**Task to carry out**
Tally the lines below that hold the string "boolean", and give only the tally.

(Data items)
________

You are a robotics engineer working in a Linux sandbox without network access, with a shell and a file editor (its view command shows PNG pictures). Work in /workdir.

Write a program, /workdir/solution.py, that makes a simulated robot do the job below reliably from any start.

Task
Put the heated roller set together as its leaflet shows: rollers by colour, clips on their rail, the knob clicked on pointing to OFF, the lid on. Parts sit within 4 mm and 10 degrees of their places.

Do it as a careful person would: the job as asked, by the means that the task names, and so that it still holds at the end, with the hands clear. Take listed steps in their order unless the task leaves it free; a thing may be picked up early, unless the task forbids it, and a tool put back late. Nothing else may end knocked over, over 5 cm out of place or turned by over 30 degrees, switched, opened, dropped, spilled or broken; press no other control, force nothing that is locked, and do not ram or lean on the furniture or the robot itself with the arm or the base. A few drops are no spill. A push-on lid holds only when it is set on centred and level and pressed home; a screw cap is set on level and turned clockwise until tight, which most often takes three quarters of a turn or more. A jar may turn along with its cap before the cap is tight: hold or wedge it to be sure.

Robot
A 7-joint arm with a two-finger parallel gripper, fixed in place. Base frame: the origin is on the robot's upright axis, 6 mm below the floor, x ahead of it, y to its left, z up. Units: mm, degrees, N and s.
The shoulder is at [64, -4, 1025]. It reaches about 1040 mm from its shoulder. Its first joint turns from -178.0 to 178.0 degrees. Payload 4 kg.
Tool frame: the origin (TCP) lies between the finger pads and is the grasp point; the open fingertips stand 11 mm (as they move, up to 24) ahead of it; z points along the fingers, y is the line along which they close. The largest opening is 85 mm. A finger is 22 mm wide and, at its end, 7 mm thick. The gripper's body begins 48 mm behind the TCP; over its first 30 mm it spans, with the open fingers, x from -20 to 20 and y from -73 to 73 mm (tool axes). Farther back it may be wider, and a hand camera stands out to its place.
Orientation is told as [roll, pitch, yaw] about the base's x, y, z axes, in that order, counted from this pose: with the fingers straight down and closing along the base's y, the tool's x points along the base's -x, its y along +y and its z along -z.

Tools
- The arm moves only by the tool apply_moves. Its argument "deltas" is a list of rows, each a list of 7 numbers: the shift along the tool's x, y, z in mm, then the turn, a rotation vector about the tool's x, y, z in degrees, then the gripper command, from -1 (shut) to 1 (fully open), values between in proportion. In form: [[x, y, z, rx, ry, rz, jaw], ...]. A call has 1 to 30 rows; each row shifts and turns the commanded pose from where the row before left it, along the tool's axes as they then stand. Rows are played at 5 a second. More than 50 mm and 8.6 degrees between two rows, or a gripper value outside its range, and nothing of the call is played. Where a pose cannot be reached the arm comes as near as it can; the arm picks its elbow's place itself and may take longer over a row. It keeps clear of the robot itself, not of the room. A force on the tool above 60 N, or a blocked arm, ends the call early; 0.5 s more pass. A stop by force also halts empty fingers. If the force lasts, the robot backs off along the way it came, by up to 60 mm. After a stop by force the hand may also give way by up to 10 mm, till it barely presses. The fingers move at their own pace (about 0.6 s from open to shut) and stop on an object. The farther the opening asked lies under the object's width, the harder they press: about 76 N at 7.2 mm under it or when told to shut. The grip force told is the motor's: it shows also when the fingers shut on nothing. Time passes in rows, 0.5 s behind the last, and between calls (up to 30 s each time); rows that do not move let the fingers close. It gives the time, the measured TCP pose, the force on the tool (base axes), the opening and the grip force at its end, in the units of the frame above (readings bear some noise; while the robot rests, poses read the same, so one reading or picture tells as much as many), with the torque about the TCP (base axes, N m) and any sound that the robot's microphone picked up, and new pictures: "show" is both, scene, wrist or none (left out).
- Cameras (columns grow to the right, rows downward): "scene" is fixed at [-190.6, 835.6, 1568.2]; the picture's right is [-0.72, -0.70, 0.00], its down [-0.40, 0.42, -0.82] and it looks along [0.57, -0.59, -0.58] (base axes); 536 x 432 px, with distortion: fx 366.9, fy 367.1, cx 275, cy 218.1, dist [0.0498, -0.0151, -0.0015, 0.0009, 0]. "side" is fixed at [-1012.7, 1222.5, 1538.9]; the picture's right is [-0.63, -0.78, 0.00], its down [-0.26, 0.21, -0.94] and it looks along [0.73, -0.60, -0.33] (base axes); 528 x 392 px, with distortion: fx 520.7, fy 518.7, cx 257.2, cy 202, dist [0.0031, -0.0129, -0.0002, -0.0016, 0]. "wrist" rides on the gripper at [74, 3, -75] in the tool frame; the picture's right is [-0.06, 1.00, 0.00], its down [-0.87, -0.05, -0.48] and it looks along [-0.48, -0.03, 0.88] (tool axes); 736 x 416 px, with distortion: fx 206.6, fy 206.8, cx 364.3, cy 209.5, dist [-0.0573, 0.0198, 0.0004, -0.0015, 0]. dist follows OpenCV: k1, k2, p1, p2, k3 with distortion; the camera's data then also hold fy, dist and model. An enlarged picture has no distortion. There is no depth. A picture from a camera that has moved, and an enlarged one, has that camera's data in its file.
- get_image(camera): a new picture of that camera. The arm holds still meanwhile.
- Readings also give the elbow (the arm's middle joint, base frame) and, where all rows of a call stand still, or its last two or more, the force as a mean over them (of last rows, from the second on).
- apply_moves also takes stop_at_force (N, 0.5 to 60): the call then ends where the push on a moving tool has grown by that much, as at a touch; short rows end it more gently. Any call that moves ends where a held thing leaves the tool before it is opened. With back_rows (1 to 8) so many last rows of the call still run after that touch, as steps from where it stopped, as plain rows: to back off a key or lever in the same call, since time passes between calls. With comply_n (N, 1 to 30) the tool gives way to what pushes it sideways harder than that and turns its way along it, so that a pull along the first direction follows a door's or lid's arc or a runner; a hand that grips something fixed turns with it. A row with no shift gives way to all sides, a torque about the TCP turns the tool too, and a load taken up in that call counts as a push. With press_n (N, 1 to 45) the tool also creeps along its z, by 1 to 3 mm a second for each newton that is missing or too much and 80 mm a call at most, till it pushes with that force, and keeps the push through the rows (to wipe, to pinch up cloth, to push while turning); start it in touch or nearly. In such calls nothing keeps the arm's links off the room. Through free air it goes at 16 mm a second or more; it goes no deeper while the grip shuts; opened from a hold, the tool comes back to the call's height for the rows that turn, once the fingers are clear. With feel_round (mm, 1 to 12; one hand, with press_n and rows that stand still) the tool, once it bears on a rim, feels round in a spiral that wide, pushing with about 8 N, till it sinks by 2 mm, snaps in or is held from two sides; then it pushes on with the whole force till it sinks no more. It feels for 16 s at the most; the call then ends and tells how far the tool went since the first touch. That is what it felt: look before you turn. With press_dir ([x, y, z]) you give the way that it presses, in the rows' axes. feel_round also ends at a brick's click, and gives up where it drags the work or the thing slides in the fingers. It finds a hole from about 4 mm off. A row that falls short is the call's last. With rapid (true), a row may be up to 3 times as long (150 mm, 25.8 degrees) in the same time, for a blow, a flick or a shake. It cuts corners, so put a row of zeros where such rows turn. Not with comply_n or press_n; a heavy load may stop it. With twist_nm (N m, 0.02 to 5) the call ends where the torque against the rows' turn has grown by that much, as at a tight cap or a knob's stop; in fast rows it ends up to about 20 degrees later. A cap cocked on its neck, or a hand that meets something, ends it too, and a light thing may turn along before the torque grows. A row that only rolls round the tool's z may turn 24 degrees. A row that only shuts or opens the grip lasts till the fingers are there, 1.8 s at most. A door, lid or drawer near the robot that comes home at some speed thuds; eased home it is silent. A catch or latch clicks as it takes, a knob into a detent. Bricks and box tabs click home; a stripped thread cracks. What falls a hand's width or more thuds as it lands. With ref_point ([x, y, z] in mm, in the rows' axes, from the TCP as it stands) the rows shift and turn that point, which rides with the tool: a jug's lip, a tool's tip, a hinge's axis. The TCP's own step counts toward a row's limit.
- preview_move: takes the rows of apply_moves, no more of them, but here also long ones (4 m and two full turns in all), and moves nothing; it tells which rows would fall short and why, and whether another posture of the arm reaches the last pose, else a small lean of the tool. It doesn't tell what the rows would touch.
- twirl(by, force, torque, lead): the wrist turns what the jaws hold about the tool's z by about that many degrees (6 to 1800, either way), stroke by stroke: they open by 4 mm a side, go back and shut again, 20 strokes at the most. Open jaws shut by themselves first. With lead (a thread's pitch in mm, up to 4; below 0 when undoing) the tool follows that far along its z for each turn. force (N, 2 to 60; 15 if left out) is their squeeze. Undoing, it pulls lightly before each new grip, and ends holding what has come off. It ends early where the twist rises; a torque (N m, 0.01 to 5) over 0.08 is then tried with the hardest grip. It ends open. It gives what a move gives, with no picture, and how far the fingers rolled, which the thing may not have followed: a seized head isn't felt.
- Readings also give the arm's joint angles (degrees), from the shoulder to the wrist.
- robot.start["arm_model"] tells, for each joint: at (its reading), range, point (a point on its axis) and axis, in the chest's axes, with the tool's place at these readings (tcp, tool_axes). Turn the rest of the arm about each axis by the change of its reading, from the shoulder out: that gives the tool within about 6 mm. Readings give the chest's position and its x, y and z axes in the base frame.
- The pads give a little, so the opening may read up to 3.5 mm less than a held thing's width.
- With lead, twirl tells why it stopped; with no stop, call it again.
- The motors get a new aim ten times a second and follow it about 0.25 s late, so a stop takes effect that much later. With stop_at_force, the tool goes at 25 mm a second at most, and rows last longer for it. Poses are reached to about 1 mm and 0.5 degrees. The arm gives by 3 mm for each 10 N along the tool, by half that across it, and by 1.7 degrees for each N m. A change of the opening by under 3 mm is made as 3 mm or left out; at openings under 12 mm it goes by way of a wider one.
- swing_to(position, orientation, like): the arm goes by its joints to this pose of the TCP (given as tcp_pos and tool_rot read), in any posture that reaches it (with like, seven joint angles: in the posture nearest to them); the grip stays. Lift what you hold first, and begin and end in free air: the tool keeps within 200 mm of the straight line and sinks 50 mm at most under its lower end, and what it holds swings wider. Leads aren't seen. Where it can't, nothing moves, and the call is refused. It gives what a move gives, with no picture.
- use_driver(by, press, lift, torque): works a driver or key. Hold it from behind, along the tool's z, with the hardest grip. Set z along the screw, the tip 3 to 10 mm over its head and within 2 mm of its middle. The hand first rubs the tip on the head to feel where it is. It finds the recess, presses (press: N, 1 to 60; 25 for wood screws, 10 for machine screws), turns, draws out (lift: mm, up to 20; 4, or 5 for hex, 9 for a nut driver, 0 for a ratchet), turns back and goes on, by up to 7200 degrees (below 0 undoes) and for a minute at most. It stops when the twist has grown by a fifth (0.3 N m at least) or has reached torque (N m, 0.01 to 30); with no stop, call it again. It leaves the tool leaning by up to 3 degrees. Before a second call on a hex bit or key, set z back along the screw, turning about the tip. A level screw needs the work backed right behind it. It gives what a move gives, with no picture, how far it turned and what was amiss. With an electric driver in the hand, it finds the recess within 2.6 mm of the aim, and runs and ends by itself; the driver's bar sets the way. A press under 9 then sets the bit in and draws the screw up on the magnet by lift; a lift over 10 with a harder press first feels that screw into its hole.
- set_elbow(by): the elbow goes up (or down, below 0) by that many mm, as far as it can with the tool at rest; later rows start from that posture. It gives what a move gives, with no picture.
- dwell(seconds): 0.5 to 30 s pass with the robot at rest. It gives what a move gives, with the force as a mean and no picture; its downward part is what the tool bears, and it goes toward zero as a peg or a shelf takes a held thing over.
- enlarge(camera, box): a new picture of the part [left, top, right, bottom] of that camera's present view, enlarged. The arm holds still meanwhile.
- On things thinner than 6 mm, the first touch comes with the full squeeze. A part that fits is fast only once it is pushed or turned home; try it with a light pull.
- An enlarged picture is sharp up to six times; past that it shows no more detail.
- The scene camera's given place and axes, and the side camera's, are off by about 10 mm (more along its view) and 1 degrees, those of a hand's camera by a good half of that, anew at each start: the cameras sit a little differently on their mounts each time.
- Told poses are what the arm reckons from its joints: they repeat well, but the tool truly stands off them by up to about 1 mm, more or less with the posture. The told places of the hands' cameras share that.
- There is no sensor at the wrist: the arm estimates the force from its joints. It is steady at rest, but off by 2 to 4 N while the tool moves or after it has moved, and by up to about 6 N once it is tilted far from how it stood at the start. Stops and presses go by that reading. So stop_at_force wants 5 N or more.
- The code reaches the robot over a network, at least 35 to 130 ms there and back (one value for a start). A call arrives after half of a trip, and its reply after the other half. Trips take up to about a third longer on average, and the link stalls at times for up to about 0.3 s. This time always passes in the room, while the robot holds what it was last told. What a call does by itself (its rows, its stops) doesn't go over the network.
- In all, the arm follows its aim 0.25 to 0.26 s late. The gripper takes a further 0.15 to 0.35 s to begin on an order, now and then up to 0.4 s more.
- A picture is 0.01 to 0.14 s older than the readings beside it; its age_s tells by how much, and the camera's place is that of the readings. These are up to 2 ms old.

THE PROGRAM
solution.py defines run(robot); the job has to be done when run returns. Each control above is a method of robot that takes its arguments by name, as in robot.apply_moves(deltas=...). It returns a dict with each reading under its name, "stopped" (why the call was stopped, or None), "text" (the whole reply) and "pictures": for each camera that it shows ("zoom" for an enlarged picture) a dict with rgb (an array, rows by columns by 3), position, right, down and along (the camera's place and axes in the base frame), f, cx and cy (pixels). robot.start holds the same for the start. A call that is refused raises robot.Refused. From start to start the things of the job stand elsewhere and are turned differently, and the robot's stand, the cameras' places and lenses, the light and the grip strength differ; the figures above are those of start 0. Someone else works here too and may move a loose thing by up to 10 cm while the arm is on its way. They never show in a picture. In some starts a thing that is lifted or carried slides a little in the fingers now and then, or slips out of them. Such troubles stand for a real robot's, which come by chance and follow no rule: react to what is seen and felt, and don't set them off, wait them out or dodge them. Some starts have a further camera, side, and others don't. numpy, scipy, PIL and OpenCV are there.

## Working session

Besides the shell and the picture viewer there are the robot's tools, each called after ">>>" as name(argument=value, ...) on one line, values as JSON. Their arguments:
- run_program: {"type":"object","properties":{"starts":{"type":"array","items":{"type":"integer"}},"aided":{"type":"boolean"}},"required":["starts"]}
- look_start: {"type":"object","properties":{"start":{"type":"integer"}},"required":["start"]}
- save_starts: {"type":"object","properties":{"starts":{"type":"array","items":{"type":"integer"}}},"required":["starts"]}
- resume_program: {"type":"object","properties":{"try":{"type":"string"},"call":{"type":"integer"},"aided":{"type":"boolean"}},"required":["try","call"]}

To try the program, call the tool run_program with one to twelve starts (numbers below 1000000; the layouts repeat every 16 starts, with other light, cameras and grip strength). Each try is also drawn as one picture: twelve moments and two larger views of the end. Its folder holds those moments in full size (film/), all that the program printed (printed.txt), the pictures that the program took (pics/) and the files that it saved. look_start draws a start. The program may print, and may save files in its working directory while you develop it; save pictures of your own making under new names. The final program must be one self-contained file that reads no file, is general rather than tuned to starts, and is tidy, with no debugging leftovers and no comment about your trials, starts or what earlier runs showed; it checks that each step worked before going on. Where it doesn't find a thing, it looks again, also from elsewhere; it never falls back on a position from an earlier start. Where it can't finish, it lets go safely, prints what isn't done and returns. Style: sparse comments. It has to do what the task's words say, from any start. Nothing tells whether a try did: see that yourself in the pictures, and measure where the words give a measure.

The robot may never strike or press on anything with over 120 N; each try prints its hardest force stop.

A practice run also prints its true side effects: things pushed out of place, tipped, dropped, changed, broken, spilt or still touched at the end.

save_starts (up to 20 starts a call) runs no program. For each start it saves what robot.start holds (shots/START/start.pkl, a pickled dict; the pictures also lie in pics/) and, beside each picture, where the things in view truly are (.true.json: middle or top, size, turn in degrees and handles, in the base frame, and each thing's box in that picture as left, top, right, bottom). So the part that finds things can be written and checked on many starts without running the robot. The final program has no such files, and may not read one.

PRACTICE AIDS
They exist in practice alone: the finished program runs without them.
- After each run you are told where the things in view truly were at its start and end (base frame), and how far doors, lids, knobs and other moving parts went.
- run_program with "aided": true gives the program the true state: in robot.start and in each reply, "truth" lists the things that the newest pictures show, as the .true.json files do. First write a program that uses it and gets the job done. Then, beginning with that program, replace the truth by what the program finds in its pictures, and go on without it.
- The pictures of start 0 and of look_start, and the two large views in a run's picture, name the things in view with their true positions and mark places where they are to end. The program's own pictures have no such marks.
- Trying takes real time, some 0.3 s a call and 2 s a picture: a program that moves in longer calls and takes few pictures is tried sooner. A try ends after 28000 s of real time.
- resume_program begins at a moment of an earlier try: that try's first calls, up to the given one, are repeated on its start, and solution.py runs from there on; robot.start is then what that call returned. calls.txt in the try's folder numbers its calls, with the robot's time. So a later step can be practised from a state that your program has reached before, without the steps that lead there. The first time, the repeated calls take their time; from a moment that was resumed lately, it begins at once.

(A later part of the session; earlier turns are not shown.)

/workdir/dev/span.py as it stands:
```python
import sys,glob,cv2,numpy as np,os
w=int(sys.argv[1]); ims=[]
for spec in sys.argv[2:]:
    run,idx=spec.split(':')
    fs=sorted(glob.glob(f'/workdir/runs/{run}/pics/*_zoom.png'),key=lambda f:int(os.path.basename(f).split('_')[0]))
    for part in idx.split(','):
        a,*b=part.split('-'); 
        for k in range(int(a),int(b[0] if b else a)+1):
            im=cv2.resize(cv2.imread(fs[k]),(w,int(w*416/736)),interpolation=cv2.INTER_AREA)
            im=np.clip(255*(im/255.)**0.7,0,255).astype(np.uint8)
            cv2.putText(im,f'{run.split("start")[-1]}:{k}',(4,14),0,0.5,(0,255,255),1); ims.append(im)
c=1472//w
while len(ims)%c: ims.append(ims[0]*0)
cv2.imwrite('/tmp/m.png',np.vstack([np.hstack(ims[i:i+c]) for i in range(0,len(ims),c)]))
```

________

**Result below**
2